Today we're publishing the results of a NESTA-funded research project we carried out in 2019-20 to compare assessing primary writing with Comparative Judgement (CJ) and the Teacher Assessment Framework (TAF).
We compared the grades teachers gave to 349 pieces of Year 6 writing. First, we got a panel of experienced teachers led by a local authority moderator to repeatedly grade each piece of writing using the TAF. Then we assessed each piece of writing using CJ.
We graded pieces with one of the three TAF grades: Working Towards, Expected Standard, Greater Depth. We called these the three 'wide' grades. We also subdivided each grade into three, to allow us to assess accuracy more precisely. We called these the nine 'fine' grades.
Q1: How reliable is each assessment method? We found that for any individual piece of writing, the chance that two teachers would agree on the wide grade was 64%. For CJ, the agreement was 86%.
We calculated the size of these disagreements using the 9 grade system. With the TAF, the disagreement between two markers was +/- 2 grades. A script getting EXS-B with marker 1 could get from WTS-A to GDS-C from marker 2. With CJ, the disagreement was +/- 1 grade.
Q2: How efficient is each method? You can make the TAF more reliable by aggregating the grades of lots of teachers. However, this increases the time taken.
You would need to aggregate four separate individual TAF grades – that is, to quadruple-mark each piece of writing – in order to reach the level of reliability equivalent to that of a single Comparative Judgement session. This would take twice as long as a CJ session.
Q3: How valid is each method? If we assume the average TAF grade is the most reliable one, then this grade does agree quite closely with the CJ grade. 79% of scripts got the same wide grade with both methods. 92% were within one fine grade of each other.
This suggests teachers apply a broadly similar understanding of good writing when they use CJ as when they use the TAF. However, further analysis of script content would be useful here: there are some differences in grades and it may be they reflect slightly different emphases.
Perhaps the real insight is the power of aggregation. No one individual marker or judger holds the true standard within their head, but by combining their judgements we can reach a consensus. This is true whether we are using the TAF or CJ - but it is quicker with CJ!
We have also published the full set of 349 scripts together with their median-TAF grade, every grade they were given by the individual teachers and the CJ grade.
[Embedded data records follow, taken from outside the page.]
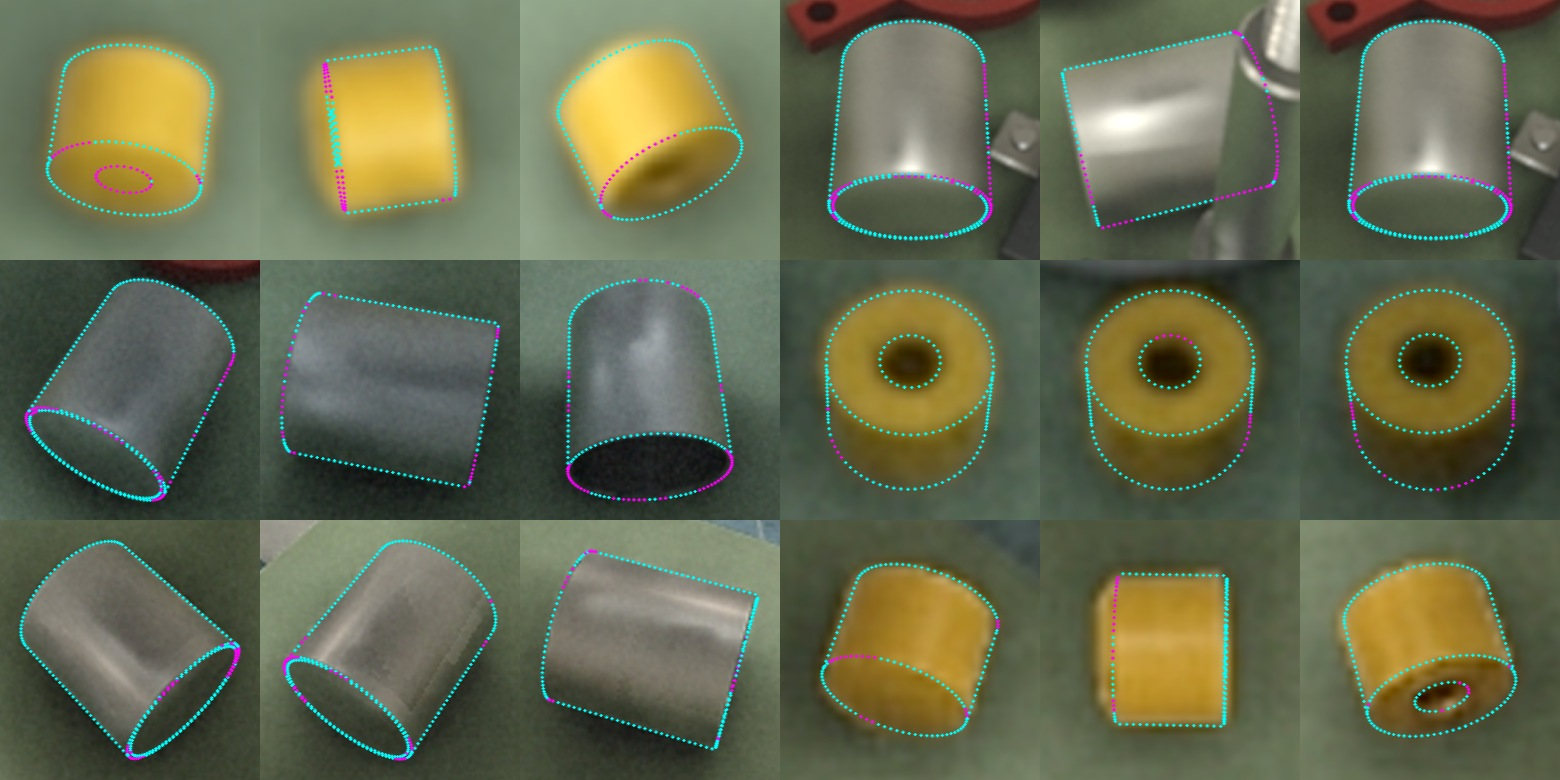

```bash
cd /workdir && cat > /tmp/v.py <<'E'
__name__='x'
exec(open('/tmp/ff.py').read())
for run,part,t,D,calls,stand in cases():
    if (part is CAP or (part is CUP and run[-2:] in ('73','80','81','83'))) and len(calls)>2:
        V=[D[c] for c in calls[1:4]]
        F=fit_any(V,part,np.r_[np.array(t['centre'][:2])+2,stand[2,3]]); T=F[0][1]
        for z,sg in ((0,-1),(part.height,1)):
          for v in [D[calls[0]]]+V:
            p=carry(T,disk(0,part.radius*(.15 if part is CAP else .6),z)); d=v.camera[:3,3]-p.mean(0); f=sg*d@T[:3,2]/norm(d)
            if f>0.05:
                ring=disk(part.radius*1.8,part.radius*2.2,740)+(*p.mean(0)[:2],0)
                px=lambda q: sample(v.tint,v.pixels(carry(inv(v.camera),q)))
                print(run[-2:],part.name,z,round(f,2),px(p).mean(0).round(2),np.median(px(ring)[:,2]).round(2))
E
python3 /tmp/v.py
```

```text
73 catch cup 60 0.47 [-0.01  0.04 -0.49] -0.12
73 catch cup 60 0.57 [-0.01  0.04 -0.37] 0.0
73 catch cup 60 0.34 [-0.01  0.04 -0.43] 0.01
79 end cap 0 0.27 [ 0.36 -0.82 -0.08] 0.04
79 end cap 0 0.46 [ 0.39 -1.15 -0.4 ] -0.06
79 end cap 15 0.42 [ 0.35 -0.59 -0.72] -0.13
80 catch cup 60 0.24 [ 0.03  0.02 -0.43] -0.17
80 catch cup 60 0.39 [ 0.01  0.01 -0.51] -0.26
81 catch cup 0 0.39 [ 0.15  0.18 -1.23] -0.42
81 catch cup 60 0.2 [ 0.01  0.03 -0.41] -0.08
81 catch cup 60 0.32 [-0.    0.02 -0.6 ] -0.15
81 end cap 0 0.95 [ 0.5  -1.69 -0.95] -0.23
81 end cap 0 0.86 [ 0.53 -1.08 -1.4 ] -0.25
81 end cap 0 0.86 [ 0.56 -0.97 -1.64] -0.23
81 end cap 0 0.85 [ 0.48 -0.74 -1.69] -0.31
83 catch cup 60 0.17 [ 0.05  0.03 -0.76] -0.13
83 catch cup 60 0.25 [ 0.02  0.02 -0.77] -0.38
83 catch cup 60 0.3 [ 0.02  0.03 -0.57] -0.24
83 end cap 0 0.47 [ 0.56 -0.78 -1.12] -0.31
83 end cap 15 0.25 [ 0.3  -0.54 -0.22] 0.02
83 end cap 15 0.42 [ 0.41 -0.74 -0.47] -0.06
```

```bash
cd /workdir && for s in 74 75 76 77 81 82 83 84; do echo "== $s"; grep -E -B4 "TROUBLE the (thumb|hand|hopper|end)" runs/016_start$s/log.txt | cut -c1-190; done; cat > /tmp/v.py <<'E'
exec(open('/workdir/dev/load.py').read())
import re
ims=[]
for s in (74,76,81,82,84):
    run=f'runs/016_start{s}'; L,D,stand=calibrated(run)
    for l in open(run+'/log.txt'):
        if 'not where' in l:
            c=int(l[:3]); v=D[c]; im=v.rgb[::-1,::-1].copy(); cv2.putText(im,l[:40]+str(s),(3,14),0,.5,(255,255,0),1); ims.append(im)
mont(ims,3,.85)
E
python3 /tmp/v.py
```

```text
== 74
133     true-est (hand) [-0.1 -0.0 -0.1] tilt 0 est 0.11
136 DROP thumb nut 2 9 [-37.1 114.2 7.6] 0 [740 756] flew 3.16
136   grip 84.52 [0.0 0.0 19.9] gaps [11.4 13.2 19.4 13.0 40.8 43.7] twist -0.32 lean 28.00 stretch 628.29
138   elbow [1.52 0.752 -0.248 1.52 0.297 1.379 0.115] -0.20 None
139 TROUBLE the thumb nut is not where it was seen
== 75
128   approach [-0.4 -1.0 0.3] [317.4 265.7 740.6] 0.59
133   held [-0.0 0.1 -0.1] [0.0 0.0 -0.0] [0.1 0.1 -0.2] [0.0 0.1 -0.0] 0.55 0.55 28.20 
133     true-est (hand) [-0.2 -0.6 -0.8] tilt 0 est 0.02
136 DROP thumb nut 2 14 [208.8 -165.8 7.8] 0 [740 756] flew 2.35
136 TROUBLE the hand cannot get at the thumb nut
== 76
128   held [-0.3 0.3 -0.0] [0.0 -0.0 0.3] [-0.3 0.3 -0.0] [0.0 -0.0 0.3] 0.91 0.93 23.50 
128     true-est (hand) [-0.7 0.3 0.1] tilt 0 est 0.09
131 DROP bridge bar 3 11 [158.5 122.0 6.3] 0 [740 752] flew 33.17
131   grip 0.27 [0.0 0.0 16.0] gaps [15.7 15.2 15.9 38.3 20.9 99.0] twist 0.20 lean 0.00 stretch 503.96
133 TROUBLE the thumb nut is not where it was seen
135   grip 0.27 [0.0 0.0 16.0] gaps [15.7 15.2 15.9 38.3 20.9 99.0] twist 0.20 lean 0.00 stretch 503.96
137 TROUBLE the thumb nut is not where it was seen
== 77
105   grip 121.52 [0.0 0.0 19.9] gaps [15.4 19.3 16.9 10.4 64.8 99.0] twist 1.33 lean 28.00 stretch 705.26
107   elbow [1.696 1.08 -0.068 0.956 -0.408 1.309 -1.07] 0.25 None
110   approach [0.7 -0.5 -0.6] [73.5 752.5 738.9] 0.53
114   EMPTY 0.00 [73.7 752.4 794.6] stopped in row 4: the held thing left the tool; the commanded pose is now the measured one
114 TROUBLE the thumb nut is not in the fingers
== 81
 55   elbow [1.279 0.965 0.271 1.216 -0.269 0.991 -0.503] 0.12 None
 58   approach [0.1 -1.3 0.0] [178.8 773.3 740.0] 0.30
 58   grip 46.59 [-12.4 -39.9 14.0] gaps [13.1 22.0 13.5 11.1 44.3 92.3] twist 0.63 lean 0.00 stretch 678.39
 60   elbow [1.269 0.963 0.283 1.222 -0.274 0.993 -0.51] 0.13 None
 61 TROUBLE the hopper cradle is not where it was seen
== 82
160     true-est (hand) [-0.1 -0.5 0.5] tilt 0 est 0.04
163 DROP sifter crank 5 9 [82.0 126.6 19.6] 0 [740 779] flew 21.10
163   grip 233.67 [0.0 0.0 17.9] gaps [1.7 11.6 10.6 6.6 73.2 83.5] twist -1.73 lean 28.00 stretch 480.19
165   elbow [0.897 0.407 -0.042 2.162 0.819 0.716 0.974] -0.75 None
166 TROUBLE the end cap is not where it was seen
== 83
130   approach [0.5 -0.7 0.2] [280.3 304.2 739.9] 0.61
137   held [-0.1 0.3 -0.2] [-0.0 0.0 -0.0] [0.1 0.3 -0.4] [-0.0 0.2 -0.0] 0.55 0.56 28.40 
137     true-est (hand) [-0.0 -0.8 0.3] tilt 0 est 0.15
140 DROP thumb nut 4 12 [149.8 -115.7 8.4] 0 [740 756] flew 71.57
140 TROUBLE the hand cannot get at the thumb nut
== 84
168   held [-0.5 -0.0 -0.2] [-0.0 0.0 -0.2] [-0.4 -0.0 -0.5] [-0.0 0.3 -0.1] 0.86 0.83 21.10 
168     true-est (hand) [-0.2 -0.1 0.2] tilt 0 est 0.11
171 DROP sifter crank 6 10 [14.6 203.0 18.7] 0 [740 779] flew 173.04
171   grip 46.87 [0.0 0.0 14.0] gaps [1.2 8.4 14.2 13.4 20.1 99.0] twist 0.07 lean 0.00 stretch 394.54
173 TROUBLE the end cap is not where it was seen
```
This is a really valuable resource for all primary teachers. https://observablehq.com/@nmm/the-reliability-of-grading-writing-using-the-teacher-asses
So far as we know it is the most extensive & rigorous exemplification exercise carried out on the new TAF - it consists of writing of real children from representative schools, completed in consistent conditions and then assessed many times by experienced, trained teachers.
Over the next few days we will also blog about some more of the detail from this study. Enjoy!